Este blogue é dedicado a apresentar e a discutir temas de Filosofia Social e Positivismo, o que inclui Sociologia e Política. Bem-vindo e boas leituras; aguardo seus comentários! Meu lattes: http://lattes.cnpq.br/7429958414421167. Pode-se reproduzir livremente as postagens, desde que citada a fonte.
14 agosto 2024
23 novembro 2022
Anotações sobre o amor
- Talvez mais que qualquer outro tema no âmbito do Positivismo, é muito difícil esgotar as reflexões que se pode fazer a respeito do amor; assim, estas anotações são apenas alguns comentários iniciais
- Muitas palavras no Positivismo têm uma forte carga semântica, no sentido da polissemia; o amor é exemplar a respeito:
o Bondade
o Altruísmo
o Sentimentos
- É o primado do amor que realmente permite ao Positivismo ser a Religião da Humanidade:
o O amor preside os sentimentos; os sentimentos, por seu turno, são o início e o fim da existência humana
o O amor permite ao Positivismo instituir o estado religioso e também a síntese
o O amor é a condição verdadeira e profunda de disciplinamento do egoísmo e, portanto, de solução do problema humano
o Desde o seu início o Positivismo é antiacademicista; mas é o amor que estabelece o anticientificismo e até o relativismo
o Por outro lado, o amor exige sempre a orientação da inteligência, seja para não se degradar em misticismo, seja para não se perder na realidade:
§ “Agir por afeição e pensar para agir”
§ “A inteligência é ministra do coração, não sua escrava”
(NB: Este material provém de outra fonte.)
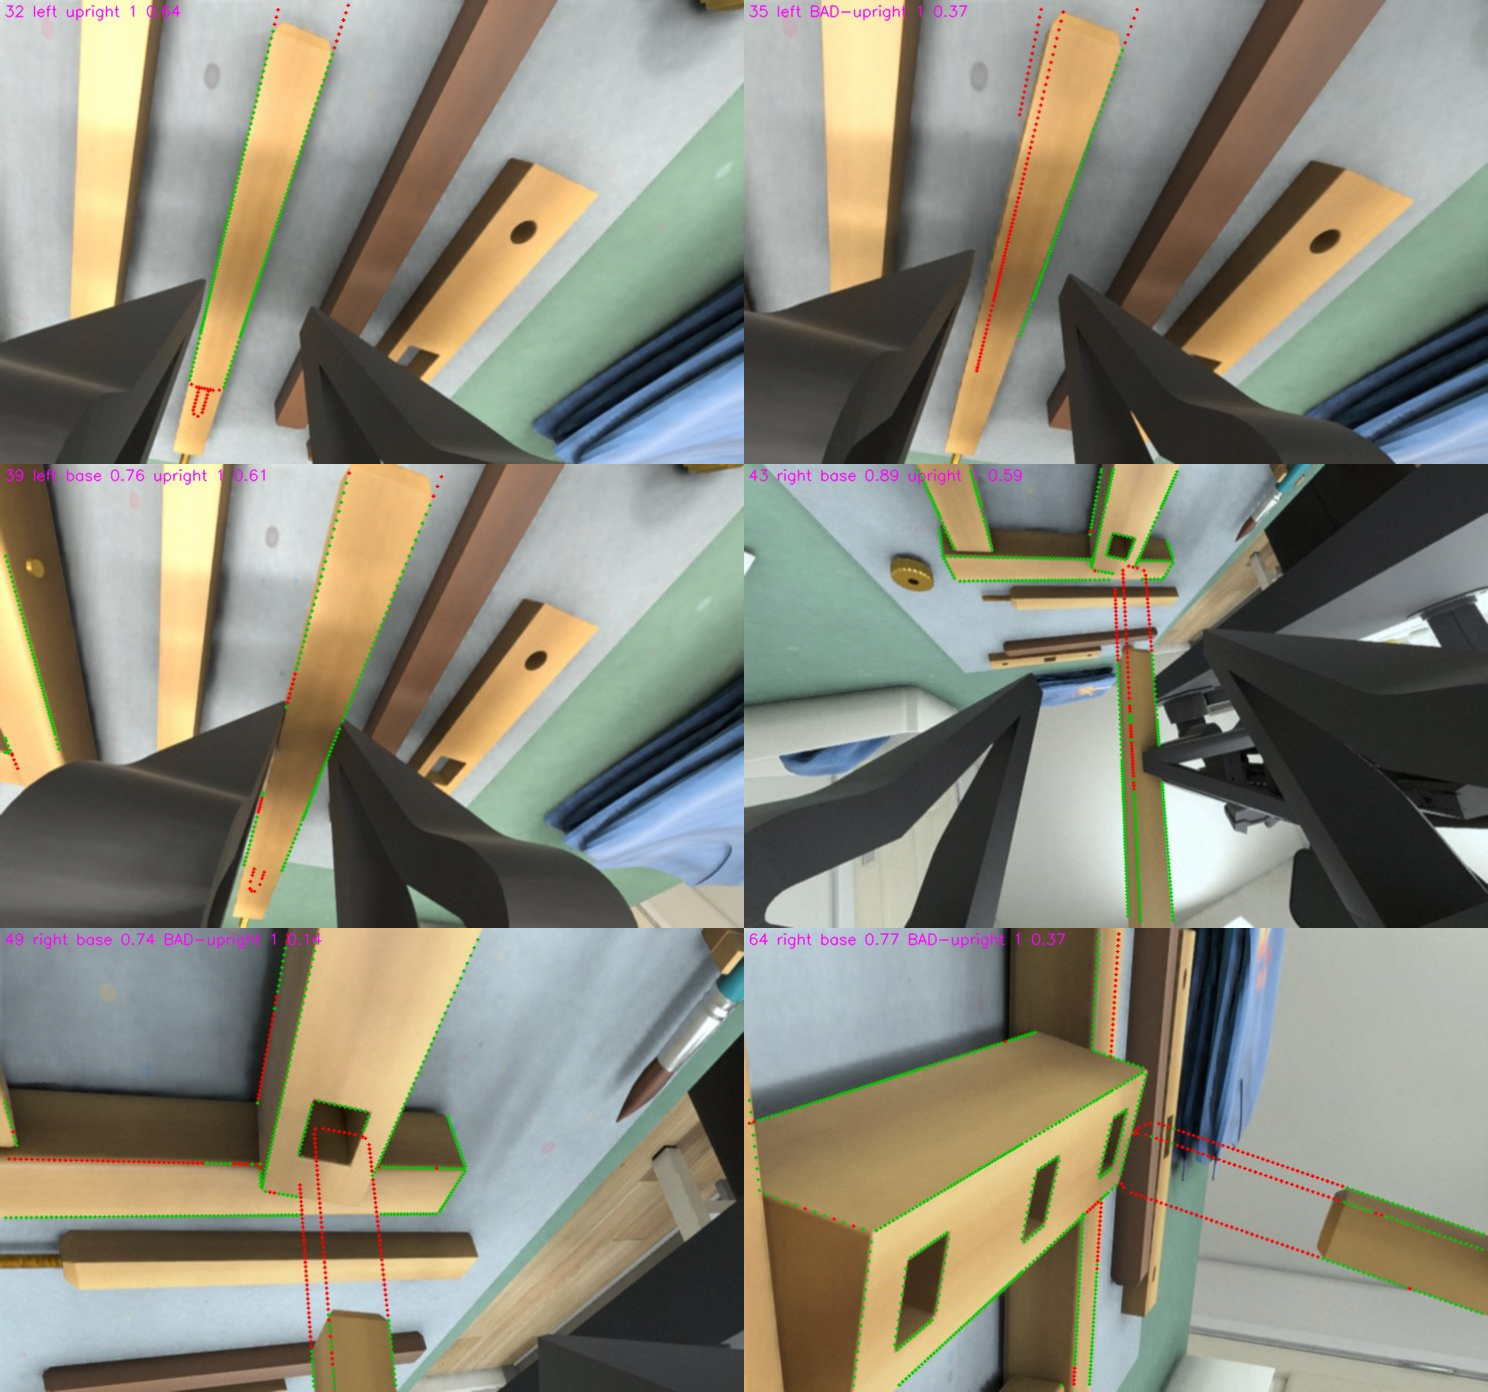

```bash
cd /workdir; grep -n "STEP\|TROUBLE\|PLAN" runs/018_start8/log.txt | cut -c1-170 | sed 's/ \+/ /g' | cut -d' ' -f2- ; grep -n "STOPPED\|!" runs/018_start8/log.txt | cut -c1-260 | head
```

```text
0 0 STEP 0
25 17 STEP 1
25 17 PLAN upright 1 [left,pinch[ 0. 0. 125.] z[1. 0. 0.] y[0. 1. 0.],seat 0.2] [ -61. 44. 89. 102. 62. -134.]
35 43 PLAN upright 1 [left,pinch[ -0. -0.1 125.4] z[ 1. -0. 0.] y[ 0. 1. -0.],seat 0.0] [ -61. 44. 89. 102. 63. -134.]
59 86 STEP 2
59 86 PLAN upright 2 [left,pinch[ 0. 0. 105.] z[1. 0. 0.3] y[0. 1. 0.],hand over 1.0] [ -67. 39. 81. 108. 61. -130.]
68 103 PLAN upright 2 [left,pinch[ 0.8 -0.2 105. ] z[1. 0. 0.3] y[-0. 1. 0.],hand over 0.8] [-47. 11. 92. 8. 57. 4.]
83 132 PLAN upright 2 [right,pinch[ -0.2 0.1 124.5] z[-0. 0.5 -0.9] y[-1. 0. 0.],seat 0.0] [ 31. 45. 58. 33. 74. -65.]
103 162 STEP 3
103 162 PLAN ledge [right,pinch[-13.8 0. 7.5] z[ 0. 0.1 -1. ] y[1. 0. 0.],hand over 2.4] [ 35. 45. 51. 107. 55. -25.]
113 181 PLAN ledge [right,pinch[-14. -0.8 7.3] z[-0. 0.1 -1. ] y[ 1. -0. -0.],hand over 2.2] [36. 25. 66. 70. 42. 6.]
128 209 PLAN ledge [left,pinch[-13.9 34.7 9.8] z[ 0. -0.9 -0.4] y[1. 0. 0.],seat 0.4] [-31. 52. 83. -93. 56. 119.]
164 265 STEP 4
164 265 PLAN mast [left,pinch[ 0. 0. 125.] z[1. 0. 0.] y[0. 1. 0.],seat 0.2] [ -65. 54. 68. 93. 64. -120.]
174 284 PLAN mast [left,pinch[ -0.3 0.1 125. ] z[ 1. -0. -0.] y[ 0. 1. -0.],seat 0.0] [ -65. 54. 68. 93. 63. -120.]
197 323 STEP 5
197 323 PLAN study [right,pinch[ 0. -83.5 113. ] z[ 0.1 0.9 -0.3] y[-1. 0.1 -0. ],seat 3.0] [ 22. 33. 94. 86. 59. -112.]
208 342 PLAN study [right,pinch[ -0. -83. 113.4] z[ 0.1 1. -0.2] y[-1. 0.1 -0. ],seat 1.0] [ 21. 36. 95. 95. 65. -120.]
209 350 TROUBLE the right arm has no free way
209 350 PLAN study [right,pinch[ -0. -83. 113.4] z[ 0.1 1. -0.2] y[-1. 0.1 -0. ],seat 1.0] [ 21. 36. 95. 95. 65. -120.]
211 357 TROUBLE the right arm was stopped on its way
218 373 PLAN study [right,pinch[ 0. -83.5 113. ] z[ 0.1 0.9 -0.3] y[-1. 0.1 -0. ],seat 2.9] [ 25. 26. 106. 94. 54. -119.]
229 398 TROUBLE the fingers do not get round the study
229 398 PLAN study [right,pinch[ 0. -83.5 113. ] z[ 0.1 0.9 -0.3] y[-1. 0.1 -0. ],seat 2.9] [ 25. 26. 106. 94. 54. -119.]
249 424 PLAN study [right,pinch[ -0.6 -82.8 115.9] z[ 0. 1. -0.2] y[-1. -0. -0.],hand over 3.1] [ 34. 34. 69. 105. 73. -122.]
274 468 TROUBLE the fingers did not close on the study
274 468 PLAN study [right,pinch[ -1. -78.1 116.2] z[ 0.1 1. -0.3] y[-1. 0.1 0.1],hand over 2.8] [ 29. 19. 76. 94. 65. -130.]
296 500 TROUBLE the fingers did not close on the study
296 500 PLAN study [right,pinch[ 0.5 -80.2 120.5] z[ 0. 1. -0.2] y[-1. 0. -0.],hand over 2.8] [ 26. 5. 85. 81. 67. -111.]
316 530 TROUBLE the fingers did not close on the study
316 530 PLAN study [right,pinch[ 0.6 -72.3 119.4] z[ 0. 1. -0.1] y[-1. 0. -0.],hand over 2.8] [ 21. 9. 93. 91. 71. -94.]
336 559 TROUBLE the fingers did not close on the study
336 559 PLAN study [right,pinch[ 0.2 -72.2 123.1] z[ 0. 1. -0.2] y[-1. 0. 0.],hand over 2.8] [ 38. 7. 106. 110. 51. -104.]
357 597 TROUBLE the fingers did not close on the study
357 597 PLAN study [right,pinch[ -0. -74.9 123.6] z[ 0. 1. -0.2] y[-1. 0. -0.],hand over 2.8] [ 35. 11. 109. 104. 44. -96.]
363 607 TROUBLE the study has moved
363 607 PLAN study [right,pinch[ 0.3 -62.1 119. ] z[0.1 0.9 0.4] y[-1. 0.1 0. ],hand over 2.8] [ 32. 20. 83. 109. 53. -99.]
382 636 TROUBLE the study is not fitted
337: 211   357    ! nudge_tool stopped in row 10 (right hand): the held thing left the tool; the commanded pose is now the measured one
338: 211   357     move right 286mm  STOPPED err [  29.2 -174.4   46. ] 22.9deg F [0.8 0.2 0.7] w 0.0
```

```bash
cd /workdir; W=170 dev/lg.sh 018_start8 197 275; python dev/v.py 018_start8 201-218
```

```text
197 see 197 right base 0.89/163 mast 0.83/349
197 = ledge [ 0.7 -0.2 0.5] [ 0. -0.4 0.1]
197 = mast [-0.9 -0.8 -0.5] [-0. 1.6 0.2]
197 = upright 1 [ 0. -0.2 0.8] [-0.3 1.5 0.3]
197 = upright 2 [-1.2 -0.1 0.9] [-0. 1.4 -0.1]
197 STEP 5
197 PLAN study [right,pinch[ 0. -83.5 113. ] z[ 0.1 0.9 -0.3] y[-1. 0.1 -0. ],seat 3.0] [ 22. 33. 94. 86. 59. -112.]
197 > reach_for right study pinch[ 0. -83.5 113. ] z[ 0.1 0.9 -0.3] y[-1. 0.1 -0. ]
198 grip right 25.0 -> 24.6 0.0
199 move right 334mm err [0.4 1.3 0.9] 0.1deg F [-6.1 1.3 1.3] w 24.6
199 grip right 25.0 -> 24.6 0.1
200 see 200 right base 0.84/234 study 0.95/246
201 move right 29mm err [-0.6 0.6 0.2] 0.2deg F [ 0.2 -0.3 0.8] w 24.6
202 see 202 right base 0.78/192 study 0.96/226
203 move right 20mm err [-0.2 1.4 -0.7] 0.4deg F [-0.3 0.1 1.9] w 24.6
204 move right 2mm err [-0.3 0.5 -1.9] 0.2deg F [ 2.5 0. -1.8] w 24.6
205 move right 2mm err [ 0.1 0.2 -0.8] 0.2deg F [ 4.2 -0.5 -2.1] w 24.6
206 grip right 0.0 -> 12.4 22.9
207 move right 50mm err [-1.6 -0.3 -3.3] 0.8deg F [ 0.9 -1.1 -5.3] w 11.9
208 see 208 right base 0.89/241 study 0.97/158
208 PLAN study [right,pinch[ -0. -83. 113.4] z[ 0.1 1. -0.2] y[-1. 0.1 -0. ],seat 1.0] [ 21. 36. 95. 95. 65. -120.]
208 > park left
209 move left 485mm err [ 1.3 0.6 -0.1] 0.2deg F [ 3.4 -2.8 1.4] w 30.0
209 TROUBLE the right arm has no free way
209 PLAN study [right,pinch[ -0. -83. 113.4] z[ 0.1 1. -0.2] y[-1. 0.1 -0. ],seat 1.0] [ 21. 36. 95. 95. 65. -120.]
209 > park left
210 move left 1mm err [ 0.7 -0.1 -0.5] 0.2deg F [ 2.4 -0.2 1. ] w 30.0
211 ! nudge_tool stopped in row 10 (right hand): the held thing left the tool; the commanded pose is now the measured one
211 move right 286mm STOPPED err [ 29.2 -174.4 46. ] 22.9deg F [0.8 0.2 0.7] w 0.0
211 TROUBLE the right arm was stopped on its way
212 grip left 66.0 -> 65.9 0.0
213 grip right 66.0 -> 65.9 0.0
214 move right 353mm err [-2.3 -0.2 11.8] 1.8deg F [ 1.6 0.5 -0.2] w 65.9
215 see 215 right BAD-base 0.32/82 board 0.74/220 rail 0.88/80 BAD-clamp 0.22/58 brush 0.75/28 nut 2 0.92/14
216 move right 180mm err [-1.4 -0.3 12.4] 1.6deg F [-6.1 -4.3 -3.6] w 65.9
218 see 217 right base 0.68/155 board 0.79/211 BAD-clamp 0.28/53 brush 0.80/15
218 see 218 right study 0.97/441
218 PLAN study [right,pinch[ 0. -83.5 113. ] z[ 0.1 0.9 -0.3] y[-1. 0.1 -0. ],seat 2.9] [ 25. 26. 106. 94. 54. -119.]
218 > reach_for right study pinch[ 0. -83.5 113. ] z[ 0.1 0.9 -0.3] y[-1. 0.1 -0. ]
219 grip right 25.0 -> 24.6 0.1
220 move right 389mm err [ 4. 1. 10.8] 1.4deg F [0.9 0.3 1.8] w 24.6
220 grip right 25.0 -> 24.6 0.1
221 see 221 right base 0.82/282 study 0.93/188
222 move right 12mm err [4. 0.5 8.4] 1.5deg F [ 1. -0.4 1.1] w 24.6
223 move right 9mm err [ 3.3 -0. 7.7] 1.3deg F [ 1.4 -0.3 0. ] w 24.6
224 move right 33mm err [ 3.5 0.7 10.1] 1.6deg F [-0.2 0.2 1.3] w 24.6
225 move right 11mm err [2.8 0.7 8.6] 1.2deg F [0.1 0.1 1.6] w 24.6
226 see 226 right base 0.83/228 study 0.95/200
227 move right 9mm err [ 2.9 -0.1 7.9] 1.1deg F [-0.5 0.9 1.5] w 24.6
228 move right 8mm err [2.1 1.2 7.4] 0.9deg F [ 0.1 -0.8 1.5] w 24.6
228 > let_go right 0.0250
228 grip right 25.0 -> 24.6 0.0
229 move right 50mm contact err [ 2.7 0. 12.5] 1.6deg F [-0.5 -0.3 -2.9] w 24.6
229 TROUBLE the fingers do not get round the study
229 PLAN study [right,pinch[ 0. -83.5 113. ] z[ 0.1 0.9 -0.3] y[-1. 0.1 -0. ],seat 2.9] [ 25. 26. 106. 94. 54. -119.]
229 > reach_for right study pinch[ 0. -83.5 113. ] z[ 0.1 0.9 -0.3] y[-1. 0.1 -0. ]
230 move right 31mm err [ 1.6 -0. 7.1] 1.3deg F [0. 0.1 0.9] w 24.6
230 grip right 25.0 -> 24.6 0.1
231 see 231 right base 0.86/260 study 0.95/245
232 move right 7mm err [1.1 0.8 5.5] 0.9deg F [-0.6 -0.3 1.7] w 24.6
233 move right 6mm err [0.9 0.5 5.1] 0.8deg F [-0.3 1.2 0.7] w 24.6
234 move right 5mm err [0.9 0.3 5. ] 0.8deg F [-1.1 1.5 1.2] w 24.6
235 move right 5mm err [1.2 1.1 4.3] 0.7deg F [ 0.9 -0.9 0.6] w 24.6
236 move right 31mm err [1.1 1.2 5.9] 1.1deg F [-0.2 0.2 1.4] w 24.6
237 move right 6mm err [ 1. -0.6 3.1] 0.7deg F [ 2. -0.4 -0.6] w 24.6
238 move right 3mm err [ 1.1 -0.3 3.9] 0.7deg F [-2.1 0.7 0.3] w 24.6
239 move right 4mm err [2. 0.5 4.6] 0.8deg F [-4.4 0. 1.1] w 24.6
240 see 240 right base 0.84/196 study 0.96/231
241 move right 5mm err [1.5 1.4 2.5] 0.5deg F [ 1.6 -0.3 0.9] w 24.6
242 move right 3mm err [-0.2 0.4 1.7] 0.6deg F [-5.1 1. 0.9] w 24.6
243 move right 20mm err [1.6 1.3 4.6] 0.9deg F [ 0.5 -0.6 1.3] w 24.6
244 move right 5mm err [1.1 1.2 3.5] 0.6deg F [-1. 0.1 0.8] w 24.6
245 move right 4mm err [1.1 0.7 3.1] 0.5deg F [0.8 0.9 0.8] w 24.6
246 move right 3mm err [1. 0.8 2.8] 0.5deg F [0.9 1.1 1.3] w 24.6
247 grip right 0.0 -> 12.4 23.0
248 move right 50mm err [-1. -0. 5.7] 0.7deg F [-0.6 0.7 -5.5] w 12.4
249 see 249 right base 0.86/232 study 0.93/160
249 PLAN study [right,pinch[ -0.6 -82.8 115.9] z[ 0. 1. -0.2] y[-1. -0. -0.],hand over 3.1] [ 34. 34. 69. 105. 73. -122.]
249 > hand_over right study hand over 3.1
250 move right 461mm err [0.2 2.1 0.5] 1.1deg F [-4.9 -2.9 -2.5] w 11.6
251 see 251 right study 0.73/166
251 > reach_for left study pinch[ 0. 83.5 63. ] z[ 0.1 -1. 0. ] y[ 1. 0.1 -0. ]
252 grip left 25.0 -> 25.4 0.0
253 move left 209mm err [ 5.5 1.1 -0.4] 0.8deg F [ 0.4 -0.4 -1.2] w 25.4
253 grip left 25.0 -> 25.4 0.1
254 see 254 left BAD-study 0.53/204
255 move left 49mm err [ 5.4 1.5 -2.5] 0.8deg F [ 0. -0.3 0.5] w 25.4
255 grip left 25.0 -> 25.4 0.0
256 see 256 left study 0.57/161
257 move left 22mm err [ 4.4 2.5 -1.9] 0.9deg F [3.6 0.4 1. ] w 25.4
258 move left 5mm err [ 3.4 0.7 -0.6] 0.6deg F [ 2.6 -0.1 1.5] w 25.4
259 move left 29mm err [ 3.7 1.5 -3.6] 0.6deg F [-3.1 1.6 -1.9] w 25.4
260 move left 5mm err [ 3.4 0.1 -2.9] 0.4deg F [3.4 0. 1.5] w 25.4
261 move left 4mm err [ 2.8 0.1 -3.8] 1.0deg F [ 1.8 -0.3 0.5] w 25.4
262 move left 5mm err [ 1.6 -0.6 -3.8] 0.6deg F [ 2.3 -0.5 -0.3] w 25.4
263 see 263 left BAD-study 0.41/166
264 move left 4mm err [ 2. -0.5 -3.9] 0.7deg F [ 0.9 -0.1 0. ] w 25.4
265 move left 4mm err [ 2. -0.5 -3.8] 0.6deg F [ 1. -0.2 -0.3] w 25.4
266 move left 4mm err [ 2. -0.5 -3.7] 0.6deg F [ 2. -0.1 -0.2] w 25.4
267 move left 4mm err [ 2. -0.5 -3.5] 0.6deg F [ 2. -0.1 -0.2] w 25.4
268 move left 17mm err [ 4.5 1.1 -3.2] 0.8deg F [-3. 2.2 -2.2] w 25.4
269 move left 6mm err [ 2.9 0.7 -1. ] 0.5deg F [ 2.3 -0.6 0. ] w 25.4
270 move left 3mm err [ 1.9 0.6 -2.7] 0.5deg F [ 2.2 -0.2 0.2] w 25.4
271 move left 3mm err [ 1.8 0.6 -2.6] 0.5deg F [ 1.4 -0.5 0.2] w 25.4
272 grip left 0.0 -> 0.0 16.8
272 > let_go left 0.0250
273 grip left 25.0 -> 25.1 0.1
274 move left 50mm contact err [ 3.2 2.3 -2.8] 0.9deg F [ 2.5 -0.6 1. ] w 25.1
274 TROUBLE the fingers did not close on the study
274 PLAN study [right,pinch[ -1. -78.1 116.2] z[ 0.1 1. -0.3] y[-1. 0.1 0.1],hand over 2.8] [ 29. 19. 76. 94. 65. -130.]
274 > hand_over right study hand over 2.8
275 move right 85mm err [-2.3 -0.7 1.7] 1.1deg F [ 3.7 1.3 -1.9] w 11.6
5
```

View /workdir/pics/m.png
o O símbolo máximo do amor no Positivismo é a própria figura da Humanidade, que, não por acaso, é mulher e é mãe
- Assim, o amor de Augusto Comte por Clotilde de Vaux não pode ser entendido como a mera paixão extemporânea de um homem mal amado de meia idade por u’a moça igualmente mal amada: essa forma de apresentar a questão, além de grosseira, é superficial e injusta para com os dois amantes
o Os sentimentos de Comte por Clotilde eram em tudo respeitosos e dignos e, por isso, paulatinamente passaram a ser correspondidos por Clotilde
o Acima de tudo, como o próprio Comte reconhecia, e como Teixeira Mendes repetia sem cessar, foi o amor por Clotilde que deu a Comte o impulso e a orientação de que precisava para realmente concluir e realizar a obra de sua vida, ou seja, a Religião da Humanidade
§ Em outras palavras, a Religião da Humanidade é o fruto direto do amor
- Existem vários instintos afetivos altruístas: apego, veneração e bondade
o Apego: relações entre iguais (vínculo entre irmãos, entre coetâneos, entre compatriotas, entre cônjuges)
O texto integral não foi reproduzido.